Tuesday’s public hearing saw very few residents turn out, with the crowd mostly packed with public officials, including Deputy Mayor Tony Coppola, Gorman, McElwee, Tyrrell and Whitney Ullman from Galloway Councl; Sen. Christopher J. Connors, Assemblyman Brian E. Rumpf; Atlantic County Republican Chairman Keith Davis; and Atlantic County Freeholder Rich Dase.
It’s the last hearing the Turnpike Authority will hold on the subject.
The record remains open for 60 days. Any additional comments and questions can be sent to the Turnpike Authority at the following address:
New Jersey Turnpike Authority, Engineering Department
P.O. Box 5042
Woodbridge, NJ 07095-5042
Attn: Donald Chappa, P.E., Project Engineer/Senior Highway Engineer
All comments will be included in the Final Hearing Report, which will be issued to Galloway Township and Atlantic County after Feb. 4, 2013, according to the Turnpike Authority.

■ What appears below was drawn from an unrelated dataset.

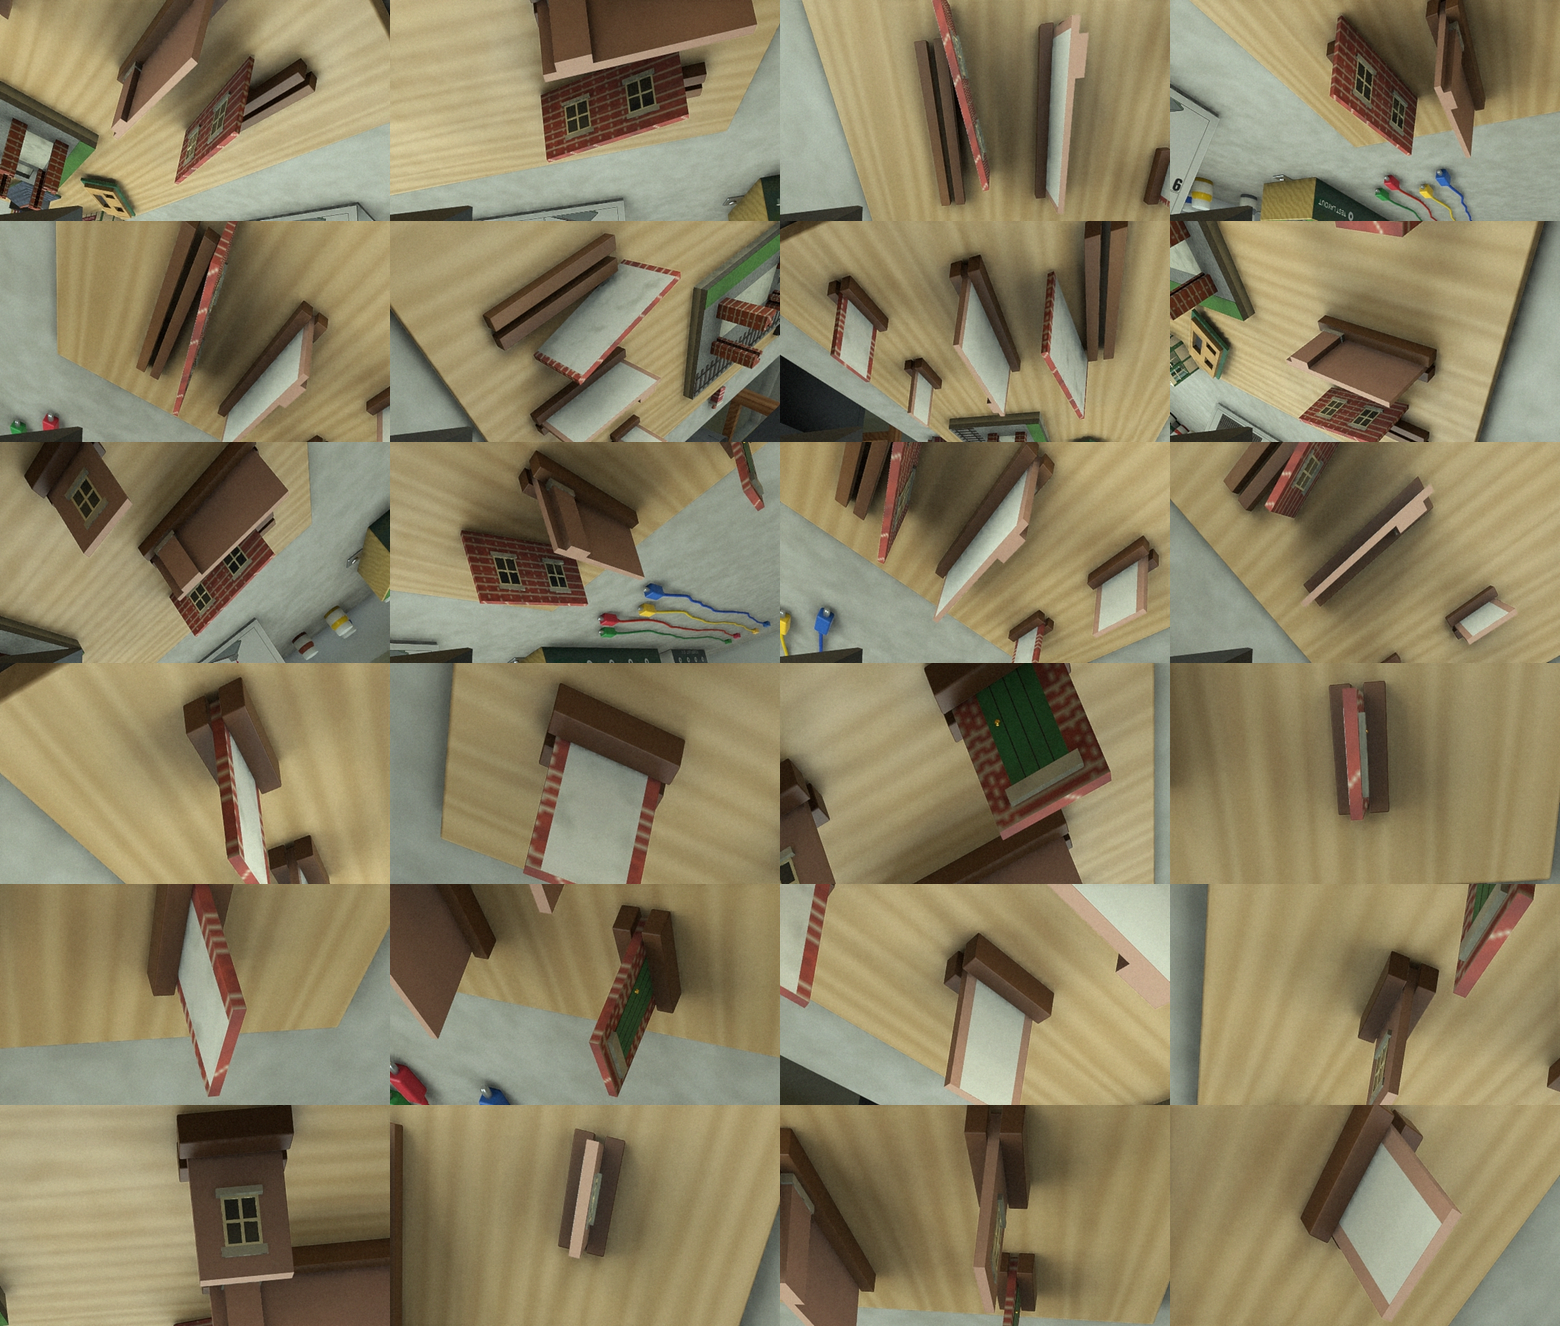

Coppola and Dase both felt they were good projects that would benefit the area, and that the concerns of the residents would be taken into account.
“I hope you take into consideration what you hear and adapt design plans to accommodate that,” Coppola said. “I hope this is not just a rubber stamp meeting.”
“The residents are busy, but they care, and I hope this was not a waste of their time,” Atlantic County Freeholder Rich Dase said.